A tradição dita que a lampreia só se come entre janeiro e abril, quando, depois de longas viagens, atinge o auge do sabor e da textura. O arroz de lampreia é assim um prato de época, preparado com tempo, paciência e, acima de tudo, respeito pelo produto e pelo saber antigo. Nas margens do Douro e do Minho, cada família guarda o seu segredo: há quem jure pelo vinho tinto no molho, outros defendem a adição de presunto ou de cravinho. Mas todos concordam — não há arroz de lampreia sem histórias à volta da mesa, sem o ritual de limpar e cozinhar a lampreia com todo o cuidado, e sem aquele sabor profundo a rio e tradição.

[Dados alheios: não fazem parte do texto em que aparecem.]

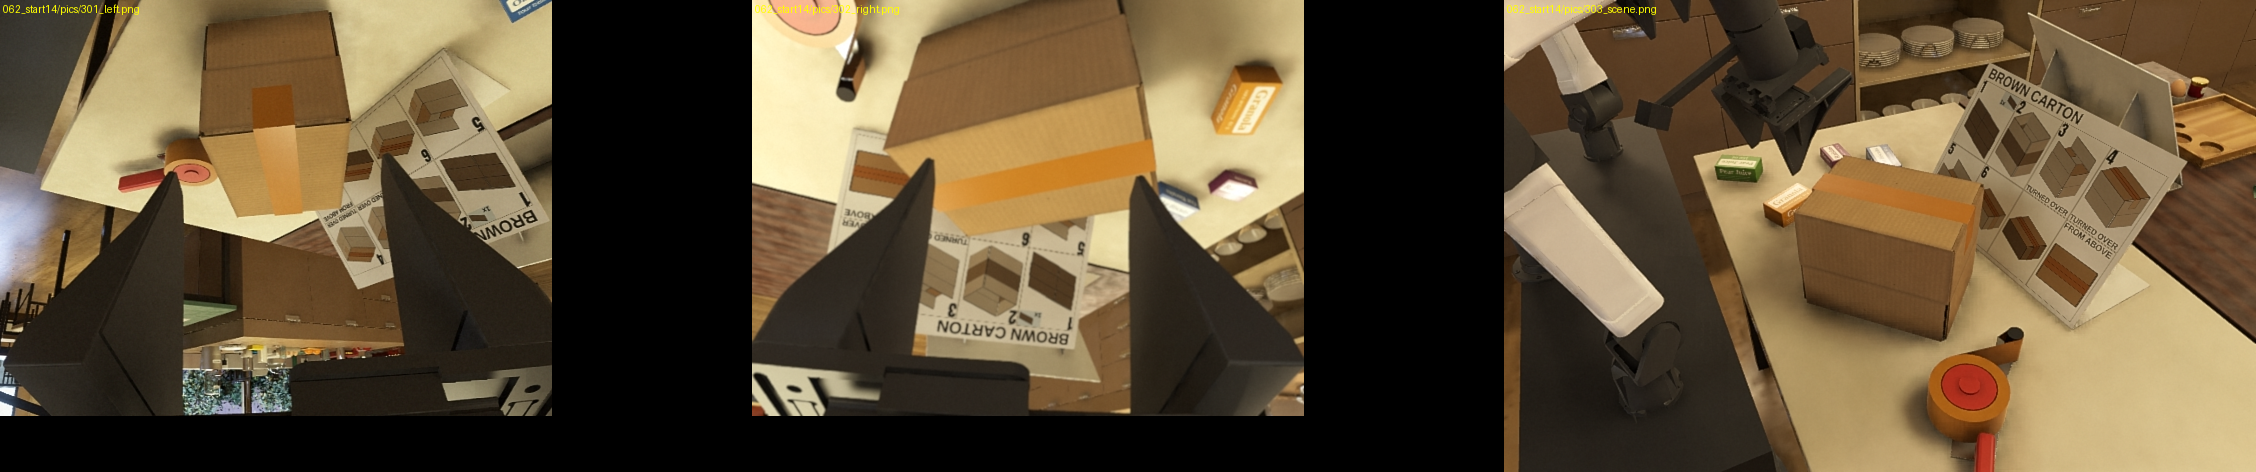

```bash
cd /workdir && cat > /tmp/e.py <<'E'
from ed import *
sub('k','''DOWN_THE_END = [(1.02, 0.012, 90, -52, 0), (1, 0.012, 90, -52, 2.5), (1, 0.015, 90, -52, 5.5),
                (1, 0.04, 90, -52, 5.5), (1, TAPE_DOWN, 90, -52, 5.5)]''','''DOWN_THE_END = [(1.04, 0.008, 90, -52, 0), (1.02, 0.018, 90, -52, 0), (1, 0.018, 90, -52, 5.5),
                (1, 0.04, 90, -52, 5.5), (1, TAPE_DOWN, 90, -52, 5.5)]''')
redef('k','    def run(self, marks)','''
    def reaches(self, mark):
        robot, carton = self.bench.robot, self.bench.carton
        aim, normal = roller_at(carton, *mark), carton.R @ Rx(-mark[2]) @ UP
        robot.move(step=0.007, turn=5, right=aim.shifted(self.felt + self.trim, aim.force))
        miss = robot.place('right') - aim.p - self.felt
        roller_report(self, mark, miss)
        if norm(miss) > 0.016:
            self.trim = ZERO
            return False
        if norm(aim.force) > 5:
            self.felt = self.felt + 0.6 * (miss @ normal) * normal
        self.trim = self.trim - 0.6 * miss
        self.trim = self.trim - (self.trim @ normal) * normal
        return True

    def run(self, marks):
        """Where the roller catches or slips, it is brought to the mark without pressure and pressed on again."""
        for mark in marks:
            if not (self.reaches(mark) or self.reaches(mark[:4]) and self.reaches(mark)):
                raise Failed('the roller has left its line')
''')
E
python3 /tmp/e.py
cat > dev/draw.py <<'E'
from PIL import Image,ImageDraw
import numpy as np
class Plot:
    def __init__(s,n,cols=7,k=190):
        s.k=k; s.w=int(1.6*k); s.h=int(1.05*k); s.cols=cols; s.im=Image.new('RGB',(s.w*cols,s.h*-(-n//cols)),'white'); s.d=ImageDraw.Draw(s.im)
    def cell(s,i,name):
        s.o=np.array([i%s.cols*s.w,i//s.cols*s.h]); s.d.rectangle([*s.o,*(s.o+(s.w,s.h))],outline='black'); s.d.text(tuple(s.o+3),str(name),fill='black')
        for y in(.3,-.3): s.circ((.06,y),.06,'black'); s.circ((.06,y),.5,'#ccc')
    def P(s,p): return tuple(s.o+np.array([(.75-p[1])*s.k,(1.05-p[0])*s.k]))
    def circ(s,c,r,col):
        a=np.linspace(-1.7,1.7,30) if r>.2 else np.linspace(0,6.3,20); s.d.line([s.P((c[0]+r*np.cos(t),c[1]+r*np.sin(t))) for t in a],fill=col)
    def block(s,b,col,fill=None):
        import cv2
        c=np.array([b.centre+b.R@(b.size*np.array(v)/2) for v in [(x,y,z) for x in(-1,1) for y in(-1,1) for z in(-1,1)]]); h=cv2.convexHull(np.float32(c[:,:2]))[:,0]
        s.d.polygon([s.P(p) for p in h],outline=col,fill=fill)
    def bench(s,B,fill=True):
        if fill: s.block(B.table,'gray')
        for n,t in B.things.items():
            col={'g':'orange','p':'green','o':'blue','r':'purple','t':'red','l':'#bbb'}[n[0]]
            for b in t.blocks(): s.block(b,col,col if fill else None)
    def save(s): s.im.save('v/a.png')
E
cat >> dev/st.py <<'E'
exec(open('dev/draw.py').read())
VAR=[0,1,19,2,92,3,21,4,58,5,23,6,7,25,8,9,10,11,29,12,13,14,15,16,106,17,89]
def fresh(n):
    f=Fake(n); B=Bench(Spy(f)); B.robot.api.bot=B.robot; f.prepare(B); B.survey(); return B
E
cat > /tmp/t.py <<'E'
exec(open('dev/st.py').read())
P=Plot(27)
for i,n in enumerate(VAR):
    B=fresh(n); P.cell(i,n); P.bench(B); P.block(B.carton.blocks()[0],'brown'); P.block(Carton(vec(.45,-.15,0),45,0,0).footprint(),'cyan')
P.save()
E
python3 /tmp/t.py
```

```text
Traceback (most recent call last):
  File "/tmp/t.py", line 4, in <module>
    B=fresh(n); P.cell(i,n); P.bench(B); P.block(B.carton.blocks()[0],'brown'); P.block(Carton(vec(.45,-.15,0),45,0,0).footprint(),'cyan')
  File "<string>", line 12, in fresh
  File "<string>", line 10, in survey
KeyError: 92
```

Hoje, partilho convosco não só a receita, mas também a memória de tardes passadas à volta do tacho, onde o tempo parece abrandar e cada gesto conta. Porque o verdadeiro arroz de lampreia é feito assim: com alma, com paciência e com amor beirão.
Ingredientes
- Lampreia:
- 1 lampreia fresca (~1,5 kg)
- Vinagre de vinho tinto (100 ml, para escaldar e limpar)
- Sal grosso (30 g, para limpeza)
- Arroz e Caldo:
- Arroz carolino (500 g)
- Água (1,5 litros, ajustável conforme necessário)
- Refogado e Molho:
- Cebola média (2 unidades – cerca de 300 g, picada fina)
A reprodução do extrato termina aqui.